Last week, the military junta accelerated its scorched earth campaign of Sagaing Region, where it carried out a series of brutal airstrikes and artillery attacks amid ground attacks on Khin-U, Taze and Ye-U Townships, targeting civilians. Pin Sein Khin Village in Ye-U Township was mercilessly burned to the ground by junta arsonists, and a 40 year old woman, Mone Hla, was killed by artillery fire. Mone Hla represents one of hundreds of women killed by the junta since the illegal attempted coup d’état on 1 February 2021.
It has been incredibly hopeful to witness Myanmar’s people reclaim the 16 Days of Activism for themselves, telling stories of women during the Spring Revolution and promoting meaningful change – including groups like Karen Women’s Organization (KWO), Women’s League of Burma (WLB), Sister2Sister, Free Expression Myanmar, Women’s Peace Network, Burmese Women’s Union and many others. In a video address to mark the beginning of the 16 Days of Activism, the Acting President of the National Unity Government (NUG), Duwa Lashi La said the NUG is working hard to mitigate the toll the military junta’s campaign of terror has caused women and girls in Myanmar – promoting psychosocial and financial support for survivors. The NUG has pledged to adopt a gendered and human rights-based approach to governance and have called on the international community, including the United Nations to commit to taking real and effective action to stop this terrorist military from perpetrating atrocities.

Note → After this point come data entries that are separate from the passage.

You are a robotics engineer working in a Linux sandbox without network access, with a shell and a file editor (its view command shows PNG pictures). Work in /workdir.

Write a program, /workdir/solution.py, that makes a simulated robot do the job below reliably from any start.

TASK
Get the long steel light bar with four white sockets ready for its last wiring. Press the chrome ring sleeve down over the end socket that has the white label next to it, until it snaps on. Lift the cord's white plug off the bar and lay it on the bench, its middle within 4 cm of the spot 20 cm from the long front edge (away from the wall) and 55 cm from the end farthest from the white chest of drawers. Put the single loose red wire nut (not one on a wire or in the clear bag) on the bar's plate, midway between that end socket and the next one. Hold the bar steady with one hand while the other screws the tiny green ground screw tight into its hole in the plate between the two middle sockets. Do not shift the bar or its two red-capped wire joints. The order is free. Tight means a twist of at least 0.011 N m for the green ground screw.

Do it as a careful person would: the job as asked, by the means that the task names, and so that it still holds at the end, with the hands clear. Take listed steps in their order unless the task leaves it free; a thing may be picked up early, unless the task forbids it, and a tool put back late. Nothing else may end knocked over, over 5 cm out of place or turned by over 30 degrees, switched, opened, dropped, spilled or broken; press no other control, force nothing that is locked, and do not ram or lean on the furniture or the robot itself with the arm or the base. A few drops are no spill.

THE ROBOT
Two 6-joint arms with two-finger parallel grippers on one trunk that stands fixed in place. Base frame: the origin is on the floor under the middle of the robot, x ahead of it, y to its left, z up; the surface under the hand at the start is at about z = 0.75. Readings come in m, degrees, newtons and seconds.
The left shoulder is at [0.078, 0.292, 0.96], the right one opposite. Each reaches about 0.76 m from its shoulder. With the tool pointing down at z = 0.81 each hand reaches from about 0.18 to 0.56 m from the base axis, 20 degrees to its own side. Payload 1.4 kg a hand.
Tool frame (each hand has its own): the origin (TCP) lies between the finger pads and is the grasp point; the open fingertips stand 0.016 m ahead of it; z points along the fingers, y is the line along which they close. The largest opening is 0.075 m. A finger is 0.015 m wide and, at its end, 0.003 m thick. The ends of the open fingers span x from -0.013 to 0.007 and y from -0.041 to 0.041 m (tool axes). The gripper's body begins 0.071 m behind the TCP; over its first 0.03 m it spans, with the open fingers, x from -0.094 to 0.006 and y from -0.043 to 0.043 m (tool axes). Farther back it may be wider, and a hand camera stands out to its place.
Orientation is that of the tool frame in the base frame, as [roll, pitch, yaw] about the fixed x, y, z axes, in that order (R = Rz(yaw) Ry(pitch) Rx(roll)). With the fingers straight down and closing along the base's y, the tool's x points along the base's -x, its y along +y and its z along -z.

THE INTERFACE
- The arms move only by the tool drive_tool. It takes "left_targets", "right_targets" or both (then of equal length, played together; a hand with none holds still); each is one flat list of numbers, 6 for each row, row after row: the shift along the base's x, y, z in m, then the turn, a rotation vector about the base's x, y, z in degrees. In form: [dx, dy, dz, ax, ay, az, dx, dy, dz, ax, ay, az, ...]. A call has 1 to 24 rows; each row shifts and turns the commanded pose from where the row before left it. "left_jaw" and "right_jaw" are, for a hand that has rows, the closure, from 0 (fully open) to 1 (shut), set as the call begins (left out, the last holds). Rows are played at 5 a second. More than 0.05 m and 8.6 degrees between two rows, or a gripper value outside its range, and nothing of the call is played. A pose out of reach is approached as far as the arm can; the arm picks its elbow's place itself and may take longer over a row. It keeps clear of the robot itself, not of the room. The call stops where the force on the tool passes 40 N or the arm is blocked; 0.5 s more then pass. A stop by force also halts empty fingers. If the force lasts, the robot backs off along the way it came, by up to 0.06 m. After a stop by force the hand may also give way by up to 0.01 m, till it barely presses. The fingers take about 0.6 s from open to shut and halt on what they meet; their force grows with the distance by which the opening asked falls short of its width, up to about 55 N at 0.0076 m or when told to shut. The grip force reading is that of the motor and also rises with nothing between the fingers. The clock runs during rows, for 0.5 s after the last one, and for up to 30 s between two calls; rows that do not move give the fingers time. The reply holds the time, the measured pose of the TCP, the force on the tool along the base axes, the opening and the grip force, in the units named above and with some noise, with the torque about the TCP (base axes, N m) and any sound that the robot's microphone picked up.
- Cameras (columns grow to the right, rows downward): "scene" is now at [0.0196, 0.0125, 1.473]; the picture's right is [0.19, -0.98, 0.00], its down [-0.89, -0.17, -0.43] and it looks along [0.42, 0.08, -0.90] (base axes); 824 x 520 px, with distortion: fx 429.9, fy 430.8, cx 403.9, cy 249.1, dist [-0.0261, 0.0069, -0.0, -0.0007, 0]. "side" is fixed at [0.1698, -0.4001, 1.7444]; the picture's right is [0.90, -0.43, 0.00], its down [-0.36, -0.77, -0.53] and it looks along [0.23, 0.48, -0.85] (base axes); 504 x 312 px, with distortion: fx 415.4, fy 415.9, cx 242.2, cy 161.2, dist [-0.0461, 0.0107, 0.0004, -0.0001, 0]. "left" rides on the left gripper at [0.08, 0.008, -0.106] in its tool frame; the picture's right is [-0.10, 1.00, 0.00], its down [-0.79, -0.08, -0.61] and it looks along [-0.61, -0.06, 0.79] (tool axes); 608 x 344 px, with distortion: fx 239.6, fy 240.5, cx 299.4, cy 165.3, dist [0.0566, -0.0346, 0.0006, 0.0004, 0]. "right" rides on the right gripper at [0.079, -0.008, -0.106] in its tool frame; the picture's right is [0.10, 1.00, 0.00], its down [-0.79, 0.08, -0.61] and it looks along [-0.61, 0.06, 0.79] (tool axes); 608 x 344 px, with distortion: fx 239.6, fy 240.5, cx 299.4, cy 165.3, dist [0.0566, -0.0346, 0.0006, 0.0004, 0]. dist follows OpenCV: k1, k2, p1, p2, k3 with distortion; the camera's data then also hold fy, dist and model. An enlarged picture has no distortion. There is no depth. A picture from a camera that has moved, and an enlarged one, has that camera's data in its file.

To coincide with the 16 Days of Activism, many Myanmar human rights groups have issued statements, and joined campaigns and advocacy drives. Karen Women’s Organization launched a report entitled “Stop Violence Against Women in Burma”, highlighting the disproportionate impact the displacement caused by the military junta’s attacks have had on the women and children of Karen State (of the 327,000 displaced in Karen State, 254,000 people are women and children). Likewise, Women’s League of Burma issued a “Justice + Accountability=End System of Impunity” statement calling on the international community to take more effective actions to end systems of impunity. Karen Human Rights Group points out in a statement to mark International Day for the Elimination of Violence Against Women that “There is a connection between these gendered crimes of war and conceptualizations of masculinity: widespread crimes of sexual violence have been committed by Burma Army soldiers to support structures of military power, subjugate dissidents, and inflict terror and repression”.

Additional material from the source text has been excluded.